Interview with Dr. Bjarte Stubhaug, M.D., Ph.D.
"Start with dramatic changes in your digital habits, then stay on that narrow road. Have no fear, you will be rewarded," the psychiatrist says.
Dr. Bjarte Stubhaug is a Norwegian psychiatrist and mindfulness-expert with 30 years of clinical experience. Photograph by Hanne Suorza
We check our smartphones on an average of 150 times a day.
That makes me wonder:
Are we losing ourselves in the digital world?
Losing touch, maybe. Losing the awareness of the present moment, which is -- in the end -- what living is, isn't it?
150 times a day. Isn't that a bit insane?
To a psychiatrist, insanity requires even more insane behavior. Neurotic and compulsory might be better diagnoses.
At work, in bed, even when having a meal. What's your opinion of it?
I pay attention to the fact that you are mentioning it, then try to be non-judgmental about it, and let the thought of it just flow away...
When you start coming to your senses; maybe that is balance
Why do we log in at all times?
I think partly as a habit that has infected me, as an automatic behavior having poisoned me. Also, as a dysfunctional response to the anxiety of not being there, where we believe other people are, not realizing they are in a virtual, non-real world, too.
What does this do to us? To our brains? To our health?
There is scarce research providing answers to such questions, and definitely there will be great individual variation. In clinical practice I have seen sleep disturbances and anxiety associated with this, higher levels of stress activation and more sustained arousal. This is all bad news to your health, in general.
Does it get in the way of real life, here and now?
It might. Losing the touch, literally, of being here, living my life. But then on the other hand, you need to be logged on, be on your way, be executive and effective in order to achieve some of your goals in life. Maybe it is more a matter of balance, being mindful of the present moment regularly and best you can.
What is a healthy balance?
When you experience the freedom of being off -- really offline -- when becoming aware of hearing sounds you haven't noticed for a long time, when you start coming to your senses; maybe that is balance. Having hours, days and nights offline, weekends and vacations. Try it. Just do it.
If you are not motivated for change: forget it. If you are, just do it
As a therapist, what do you see as common challenges and symptoms with such digital activation?
A physiological response with more stress activation, and a tendency to more attention deficit. It can cause problems both when studying and at work, as well as being absent-minded with friends and in love life. Serious business.
Facebook, Instagram, E-mail, Snapchat, Twitter. If you're caught in a technology trap, then not checking your phone might feel like a real challenge?
Yes, it does. More than a challenge, sometimes. More as an obstacle, mission impossible.
What to do about it? How to reduce digital distractions?
First of all, decide to change your habits and behavior. If you are not motivated for change: forget it. If you are, just do it. Start with dramatic changes in your electronic habits, then stay on that narrow road. Have no fear, you will be rewarded.

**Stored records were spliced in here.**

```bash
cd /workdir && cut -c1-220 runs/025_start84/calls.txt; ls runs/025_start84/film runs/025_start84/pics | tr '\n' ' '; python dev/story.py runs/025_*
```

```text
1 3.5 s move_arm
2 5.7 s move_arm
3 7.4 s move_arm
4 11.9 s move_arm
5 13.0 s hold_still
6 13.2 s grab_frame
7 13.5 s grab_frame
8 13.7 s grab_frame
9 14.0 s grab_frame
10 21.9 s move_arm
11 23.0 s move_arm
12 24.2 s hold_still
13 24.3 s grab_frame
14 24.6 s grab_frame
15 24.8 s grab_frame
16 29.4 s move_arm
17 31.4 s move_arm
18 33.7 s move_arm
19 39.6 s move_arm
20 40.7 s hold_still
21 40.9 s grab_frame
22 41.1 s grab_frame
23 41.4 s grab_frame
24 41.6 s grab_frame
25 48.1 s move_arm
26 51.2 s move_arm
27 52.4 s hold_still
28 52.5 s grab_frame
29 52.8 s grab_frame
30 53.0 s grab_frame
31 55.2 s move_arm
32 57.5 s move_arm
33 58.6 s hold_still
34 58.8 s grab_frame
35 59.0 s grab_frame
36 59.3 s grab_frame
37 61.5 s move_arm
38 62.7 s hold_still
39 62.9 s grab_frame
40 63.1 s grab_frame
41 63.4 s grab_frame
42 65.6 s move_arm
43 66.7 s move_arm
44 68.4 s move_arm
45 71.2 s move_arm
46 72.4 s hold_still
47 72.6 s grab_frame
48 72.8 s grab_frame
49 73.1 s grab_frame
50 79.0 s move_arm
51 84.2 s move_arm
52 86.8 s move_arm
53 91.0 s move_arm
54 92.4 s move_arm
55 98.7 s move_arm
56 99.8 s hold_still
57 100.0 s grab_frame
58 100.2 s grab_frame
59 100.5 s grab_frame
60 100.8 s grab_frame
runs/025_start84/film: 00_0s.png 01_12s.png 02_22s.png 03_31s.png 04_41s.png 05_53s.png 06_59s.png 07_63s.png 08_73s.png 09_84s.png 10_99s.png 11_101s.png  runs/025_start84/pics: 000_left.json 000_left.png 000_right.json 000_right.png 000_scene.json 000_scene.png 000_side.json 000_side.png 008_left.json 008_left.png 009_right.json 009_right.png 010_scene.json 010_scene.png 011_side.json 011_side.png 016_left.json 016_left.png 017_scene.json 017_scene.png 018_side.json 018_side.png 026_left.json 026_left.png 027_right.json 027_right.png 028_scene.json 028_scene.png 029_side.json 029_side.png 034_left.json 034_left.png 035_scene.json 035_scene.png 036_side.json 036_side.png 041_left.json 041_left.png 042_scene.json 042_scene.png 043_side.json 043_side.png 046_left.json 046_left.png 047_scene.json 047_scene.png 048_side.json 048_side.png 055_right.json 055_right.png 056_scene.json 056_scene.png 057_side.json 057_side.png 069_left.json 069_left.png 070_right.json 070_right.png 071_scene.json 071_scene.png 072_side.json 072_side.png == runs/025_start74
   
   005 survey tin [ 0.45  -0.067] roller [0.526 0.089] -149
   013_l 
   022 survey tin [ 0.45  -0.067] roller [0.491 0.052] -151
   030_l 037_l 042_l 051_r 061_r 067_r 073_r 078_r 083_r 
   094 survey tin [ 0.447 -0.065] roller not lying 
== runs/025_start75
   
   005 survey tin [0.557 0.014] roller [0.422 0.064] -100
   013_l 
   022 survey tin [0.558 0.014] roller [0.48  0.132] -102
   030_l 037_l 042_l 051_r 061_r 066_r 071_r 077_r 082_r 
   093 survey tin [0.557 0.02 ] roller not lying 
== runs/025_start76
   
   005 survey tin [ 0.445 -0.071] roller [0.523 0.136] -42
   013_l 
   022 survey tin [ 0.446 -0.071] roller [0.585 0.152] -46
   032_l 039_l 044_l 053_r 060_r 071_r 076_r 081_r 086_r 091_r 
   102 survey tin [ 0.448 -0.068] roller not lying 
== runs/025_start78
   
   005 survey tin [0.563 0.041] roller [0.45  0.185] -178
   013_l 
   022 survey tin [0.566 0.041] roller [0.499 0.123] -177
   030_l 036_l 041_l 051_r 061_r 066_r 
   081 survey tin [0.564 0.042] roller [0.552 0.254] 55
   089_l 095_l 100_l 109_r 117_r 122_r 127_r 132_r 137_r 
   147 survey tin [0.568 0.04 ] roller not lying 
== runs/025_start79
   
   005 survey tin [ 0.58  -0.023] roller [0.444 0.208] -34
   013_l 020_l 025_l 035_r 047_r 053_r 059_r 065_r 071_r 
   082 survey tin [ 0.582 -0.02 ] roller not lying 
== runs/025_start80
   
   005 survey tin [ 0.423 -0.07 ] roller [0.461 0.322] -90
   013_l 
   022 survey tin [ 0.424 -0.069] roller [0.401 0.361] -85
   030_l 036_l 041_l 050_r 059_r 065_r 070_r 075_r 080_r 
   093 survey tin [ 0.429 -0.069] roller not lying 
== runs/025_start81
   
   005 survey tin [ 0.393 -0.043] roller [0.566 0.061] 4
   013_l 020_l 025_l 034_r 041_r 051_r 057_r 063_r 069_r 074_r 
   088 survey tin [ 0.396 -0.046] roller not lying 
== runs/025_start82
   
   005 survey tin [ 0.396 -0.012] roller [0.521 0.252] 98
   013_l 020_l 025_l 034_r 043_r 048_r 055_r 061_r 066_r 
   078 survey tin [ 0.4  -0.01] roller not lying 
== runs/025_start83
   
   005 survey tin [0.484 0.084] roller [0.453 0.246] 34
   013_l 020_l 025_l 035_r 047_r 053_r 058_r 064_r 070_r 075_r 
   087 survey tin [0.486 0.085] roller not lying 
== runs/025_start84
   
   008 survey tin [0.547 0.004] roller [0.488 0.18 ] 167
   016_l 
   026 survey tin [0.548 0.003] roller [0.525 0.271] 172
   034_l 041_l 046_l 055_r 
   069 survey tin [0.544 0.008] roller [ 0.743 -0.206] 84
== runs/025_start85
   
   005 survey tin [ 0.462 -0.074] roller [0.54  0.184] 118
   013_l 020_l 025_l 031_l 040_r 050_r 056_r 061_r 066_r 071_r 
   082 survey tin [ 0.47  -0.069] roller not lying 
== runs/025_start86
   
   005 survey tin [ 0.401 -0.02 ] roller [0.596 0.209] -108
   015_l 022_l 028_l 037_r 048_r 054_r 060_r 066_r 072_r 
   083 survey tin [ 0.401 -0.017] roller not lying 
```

By a gentle wind of calmness touching you. By the mellow taste of serenity you had long forgotten: it is all right just being here. You are all right.
Some people crave more rest and spare time, but seem to be connected 24/7. What are your thoughts on that?
They remind me of children. Low capacity for waiting, for tolerating the frustration of immediate needs not being met. And the price of constant activation, as mentioned.
Likes are affirmations of reward, no-likes are signals of rejection. Ugly business, actually
Meaningless scrolling vs. reading a book. We´re not always reasonable?
Not always, not only.
Talking about reasonable: Why do grown ups care about likes, likes, likes?
Even adults have immature, childish patterns of emotions and behavior, as well as needs of immediate rewards.
How do likes affect the way we feel?
Likes are powerful communication signals creating both negative and positive feelings. Likes are affirmations of reward, no-likes are signals of rejection. Ugly business, actually.
Ugly business. Do you experience that likes lead to problems for some?
I do. Especially for young people and vulnerable persons with low self-esteem. Some people have linked their self-esteem to affirmations from others, by the number of likes. It can cause frustration, uneasiness, dispair and depression.
Anything users of social media can do about this?
Be nice. Be friendly.
Then how to be more mindful in the digital world?
Why not start with being mindful about your mobile or iPad? Notice the shape and weight, the feeling of it, resting in your hands for ten seconds. Still breathing? Both in and out? Notice your lips: clinched or relaxed? Smiling? If not, try to. Makes wonders.
Bjarte Stubhaug is a well-known Norwegian psychiatrist and researcher with thirty years of clinical experience. During the last ten years his main interest has been within the field of stress medicine.